BLICK NACH VORN!

Mit dem Anspruch, eine Lobby für kommunale Probleme zu schaffen, ziehen die Freien Wähler Thüringen in die bevorstehenden Wahlkämpfe. Auf einer Mitgliederversammlung in Erfurt bekräftigten sie ihr Vorhaben, als eigenständige Partei in den nächsten Thüringer Landtag einzuziehen.

05.03.2024: „Wir wollen in den Thüringer Landtag!“ Die von Vorstandsmitglied Silvio Pahlke auf der Mitgliederversammlung der Freien Wähler Thüringen am 2. März 2024 im Kressepark Erfurt in einer kurzen Begrüßungsansprache ausgegebene Devise fand die ausdrückliche Zustimmung aller Anwesenden.

Ab sofort, erklärte Parteichef Mathias Nicolai, richte man den Blick ausschließlich nach vorn. Er spielte auf das zurückliegende und für die Partei turbulente Jahr an. Diskussionen und Gedankenspiele über eine Zusammenarbeit oder sogar das Verschmelzen mit anderen kleinen Parteien hätten zu Irritationen an der Basis sowie Spekulationen und Fehlinterpretationen in den Medien geführt.
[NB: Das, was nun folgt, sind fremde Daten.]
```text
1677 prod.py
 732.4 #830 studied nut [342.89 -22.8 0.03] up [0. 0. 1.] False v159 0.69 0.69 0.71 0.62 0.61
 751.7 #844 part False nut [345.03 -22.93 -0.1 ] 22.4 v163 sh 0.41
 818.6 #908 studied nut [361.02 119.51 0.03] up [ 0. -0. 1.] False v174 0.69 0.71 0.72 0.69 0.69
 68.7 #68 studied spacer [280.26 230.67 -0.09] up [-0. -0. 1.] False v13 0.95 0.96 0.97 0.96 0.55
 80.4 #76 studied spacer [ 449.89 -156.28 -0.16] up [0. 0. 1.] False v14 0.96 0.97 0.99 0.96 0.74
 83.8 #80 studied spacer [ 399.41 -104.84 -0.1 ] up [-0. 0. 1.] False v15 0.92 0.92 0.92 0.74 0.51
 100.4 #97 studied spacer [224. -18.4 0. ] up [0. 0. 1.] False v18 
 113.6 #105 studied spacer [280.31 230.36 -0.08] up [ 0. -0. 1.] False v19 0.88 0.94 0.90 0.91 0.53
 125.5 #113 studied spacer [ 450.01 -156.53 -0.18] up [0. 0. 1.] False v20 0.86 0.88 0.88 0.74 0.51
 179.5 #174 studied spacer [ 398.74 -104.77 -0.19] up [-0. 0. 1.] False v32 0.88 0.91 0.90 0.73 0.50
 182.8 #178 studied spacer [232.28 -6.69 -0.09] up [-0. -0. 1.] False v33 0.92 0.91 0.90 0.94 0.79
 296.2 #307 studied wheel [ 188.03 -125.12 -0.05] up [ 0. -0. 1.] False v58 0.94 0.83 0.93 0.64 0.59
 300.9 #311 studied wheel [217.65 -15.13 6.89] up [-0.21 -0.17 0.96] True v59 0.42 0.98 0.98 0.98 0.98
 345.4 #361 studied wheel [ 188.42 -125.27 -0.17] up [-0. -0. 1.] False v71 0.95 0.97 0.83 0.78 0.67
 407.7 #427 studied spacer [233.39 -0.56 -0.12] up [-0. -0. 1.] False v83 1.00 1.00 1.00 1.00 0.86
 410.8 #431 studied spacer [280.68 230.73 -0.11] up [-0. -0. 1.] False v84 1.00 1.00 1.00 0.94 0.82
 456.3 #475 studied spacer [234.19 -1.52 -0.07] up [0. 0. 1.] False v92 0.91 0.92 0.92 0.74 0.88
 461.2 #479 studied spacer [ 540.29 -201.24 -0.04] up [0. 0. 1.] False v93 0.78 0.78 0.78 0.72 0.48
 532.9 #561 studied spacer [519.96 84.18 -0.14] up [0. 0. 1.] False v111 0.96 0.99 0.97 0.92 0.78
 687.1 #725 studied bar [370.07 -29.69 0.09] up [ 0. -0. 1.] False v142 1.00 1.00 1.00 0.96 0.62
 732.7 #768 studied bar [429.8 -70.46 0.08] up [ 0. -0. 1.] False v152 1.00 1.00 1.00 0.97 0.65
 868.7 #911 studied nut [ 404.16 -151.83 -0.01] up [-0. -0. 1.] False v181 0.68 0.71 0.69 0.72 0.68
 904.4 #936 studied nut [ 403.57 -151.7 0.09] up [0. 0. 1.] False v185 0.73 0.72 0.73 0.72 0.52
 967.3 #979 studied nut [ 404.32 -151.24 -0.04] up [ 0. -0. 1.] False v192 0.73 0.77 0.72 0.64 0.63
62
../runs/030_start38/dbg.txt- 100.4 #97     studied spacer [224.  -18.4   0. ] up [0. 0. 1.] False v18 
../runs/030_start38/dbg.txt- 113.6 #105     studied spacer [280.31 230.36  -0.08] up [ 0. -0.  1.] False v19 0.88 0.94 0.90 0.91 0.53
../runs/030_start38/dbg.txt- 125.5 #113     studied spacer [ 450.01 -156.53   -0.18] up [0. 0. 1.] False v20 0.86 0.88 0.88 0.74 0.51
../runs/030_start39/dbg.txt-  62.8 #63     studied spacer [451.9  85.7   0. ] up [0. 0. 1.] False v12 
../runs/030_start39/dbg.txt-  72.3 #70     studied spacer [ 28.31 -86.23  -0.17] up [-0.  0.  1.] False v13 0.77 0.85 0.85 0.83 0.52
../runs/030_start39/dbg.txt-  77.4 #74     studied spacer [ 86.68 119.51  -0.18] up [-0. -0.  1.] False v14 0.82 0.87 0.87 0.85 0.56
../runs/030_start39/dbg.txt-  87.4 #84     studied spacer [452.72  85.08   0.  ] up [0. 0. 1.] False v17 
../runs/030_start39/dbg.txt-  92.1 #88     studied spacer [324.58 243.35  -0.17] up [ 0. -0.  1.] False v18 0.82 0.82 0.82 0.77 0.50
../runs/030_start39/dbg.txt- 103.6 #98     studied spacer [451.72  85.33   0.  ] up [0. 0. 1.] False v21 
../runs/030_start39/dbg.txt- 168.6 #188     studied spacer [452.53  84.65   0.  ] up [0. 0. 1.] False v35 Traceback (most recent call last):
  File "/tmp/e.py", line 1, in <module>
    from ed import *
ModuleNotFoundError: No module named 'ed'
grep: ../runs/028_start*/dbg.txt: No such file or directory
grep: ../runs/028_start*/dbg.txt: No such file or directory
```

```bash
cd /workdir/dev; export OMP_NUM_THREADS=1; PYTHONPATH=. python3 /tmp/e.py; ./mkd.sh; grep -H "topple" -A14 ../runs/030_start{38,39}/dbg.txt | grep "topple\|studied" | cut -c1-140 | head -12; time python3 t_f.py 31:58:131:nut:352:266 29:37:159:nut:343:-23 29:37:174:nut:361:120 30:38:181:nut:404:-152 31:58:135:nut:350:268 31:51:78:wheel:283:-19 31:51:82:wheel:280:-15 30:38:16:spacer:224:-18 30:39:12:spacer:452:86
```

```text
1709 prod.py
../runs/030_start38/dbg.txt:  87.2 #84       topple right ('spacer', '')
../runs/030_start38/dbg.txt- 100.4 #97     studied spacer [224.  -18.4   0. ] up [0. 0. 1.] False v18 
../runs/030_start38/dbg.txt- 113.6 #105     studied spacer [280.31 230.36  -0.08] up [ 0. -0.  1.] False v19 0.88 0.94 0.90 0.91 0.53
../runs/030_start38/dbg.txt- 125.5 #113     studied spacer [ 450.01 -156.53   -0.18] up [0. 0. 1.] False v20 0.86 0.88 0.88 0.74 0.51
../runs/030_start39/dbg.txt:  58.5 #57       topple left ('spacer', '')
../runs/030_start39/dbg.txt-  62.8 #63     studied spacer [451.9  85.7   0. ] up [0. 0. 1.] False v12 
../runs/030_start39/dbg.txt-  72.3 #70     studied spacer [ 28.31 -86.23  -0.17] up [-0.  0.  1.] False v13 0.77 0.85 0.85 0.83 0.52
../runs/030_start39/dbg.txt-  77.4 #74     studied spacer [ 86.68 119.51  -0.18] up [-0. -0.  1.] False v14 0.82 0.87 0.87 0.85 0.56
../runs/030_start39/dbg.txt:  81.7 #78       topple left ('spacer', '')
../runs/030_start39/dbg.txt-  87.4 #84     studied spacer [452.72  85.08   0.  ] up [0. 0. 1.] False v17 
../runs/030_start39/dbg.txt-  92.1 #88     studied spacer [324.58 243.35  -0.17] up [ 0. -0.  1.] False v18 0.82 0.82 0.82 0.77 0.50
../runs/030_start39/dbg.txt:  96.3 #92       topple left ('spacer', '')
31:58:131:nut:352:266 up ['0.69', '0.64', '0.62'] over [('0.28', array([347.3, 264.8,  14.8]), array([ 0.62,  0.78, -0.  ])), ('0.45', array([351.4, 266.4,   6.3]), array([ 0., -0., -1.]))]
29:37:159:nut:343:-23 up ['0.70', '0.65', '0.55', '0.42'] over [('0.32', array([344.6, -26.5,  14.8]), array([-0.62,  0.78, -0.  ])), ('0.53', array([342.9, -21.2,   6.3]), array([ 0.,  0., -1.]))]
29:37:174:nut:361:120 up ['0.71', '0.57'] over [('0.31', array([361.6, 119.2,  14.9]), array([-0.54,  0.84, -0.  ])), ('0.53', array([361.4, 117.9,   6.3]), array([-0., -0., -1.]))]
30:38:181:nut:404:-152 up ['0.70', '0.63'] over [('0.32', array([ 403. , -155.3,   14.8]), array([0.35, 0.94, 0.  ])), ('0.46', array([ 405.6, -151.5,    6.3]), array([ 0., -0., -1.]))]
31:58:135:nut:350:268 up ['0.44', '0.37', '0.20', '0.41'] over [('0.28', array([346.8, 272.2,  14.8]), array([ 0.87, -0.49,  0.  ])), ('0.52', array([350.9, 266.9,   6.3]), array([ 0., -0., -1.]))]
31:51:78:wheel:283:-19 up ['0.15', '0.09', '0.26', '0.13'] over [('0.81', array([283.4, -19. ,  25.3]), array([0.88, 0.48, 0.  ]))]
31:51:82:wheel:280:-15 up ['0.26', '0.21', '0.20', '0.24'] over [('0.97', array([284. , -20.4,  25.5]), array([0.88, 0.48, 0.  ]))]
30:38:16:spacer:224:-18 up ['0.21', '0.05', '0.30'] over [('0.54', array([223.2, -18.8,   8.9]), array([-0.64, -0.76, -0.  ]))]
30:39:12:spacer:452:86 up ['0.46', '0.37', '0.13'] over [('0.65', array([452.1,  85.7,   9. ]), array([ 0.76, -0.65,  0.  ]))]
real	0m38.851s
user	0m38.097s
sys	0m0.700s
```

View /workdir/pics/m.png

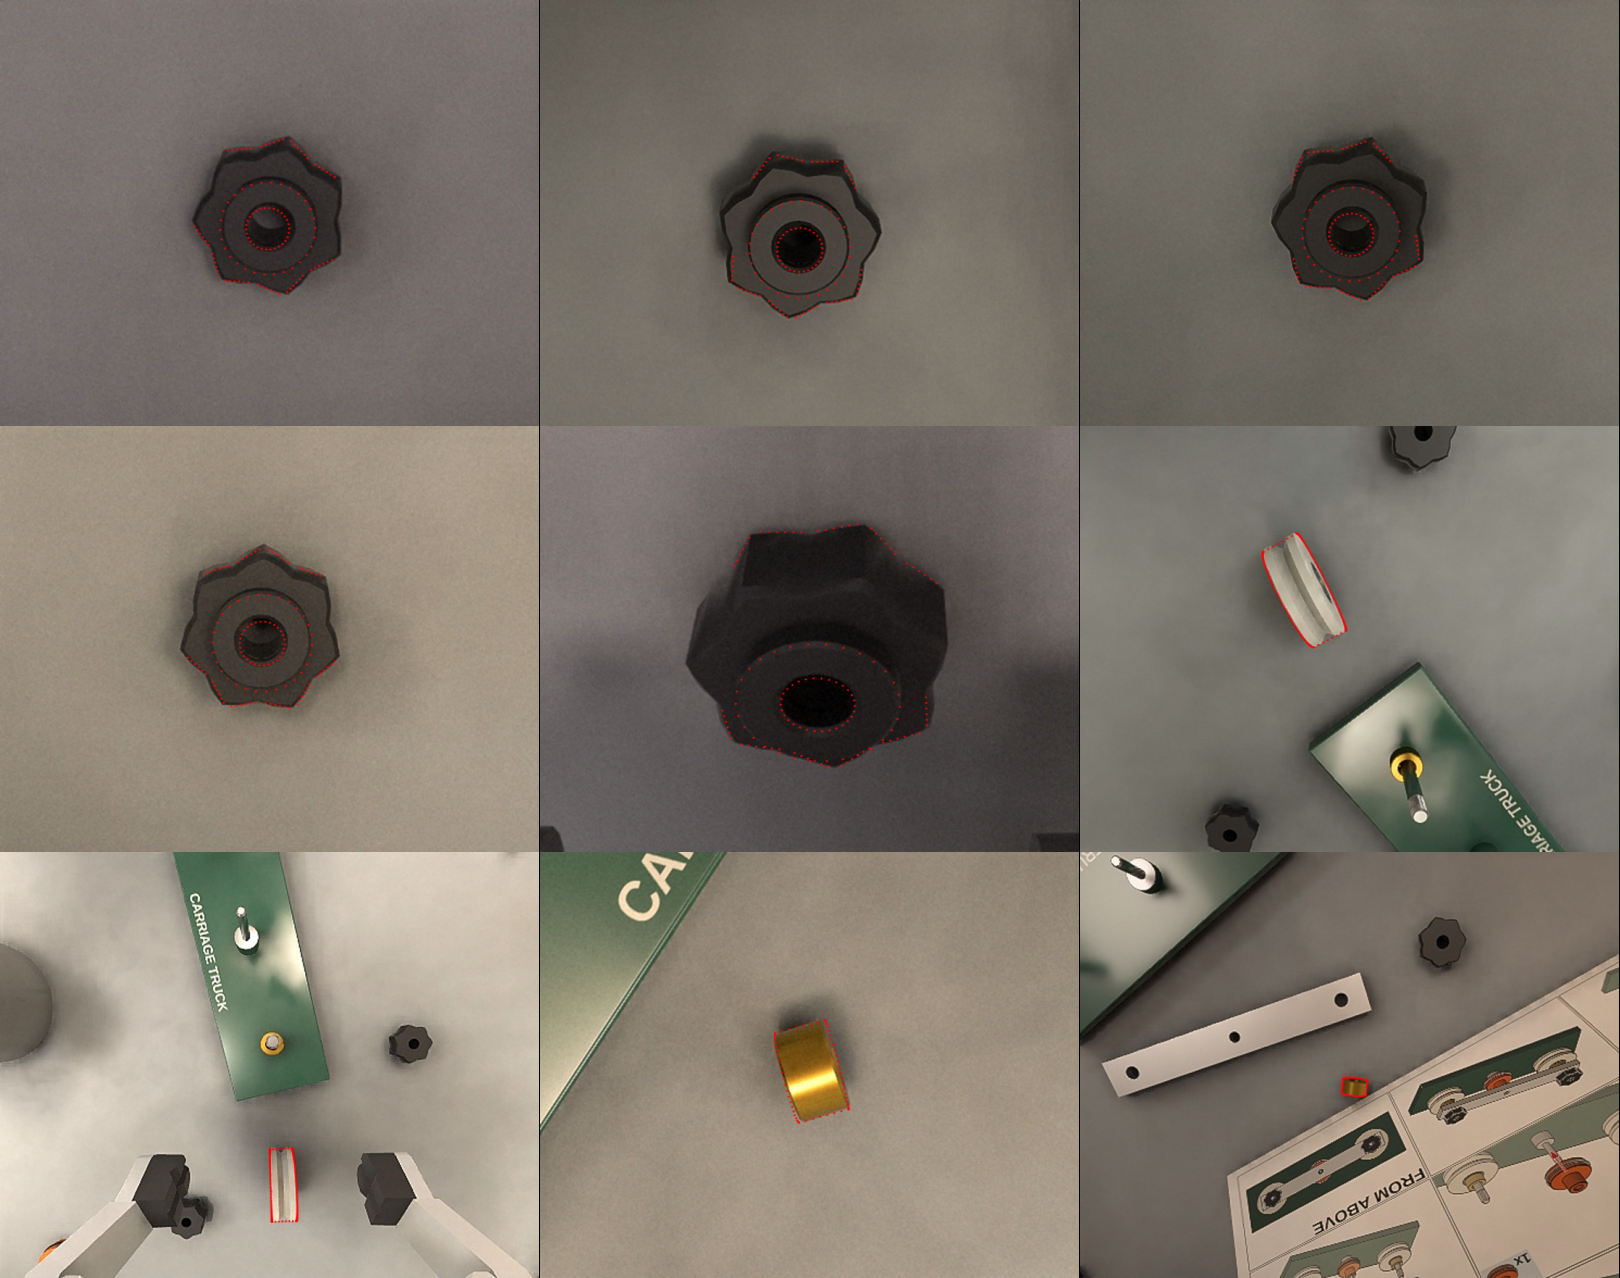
Jetzt komme es darauf an, stellte Mathias Nicolai fest, Strukturen weiterzuentwickeln und in Regionen, wo dies noch nicht geschehen sei, Kreisorganisationen zu gründen. Da sich für die vielen, vor allem ehrenamtlichen Amtsträger der Freien Wähler in den Städten, Gemeinden, Kreisen zumeist Probleme nicht auf kommunaler Ebene entscheiden lassen, sei es wichtig, dass die Themen der Freien Wähler vor Ort auf Landes-, Bundes- oder europäischer Ebene diskutiert und Lösungen zugeführt werden. Es gehe darum, endlich eine Lobby für die kommunalen Probleme zu schaffen. Deshalb werden die Freien Wähler auch als Partei unbedingt im Thüringer Landtag gebraucht. Gesichter der an der Basis zahlreich wirkenden Freien Wähler seien wichtiger als Parolen. Es gelte, mit glaubwürdigen Persönlichkeiten und mit konkreten Zielen nah an den Menschen Politik zu gestalten.

Bei den noch vor der Landtagswahl anstehenden Kommunalwahlen streben die Freien Wähler an, die bisherigen Ergebnisse zu bestätigen und ihre Präsenz in den Parlamenten weiter auszubauen.

Mathias Nicolai kündigte an, dass sich die Partei künftig, intensiver, professioneller und vernetzter in den neuen Medien präsentieren werde.

Als die Diskussion darauf kam, ob es wirklich realistisch und für die Demokratie förderlich sei, dass sich die Freien Wähler für Volksentscheide einsetzen, um so gegebenenfalls auch die Auflösung des Landtages erwirken zu können, sagte Mathias Nicolai, dass es in jedem Fall lohne, sich für eine Stärkung der direkten Demokratie und für mehr Beteiligung der Bürger an demokratischen Prozessen zu engagieren. Er verwies darauf, dass ausgerechnet in Thüringen eine Minderheitsregierung mit dem Versprechen angetreten war, Neuwahlen auf den Weg zu bringen. Aus Bequemlichkeit und Machtversessenheit habe man das Versprochene gebrochen und zum Schaden für das Land lieber konsequent Stillstand verwaltet. Insofern sollte das Prinzip gelten: Wer wählen darf, muss auch abwählen können.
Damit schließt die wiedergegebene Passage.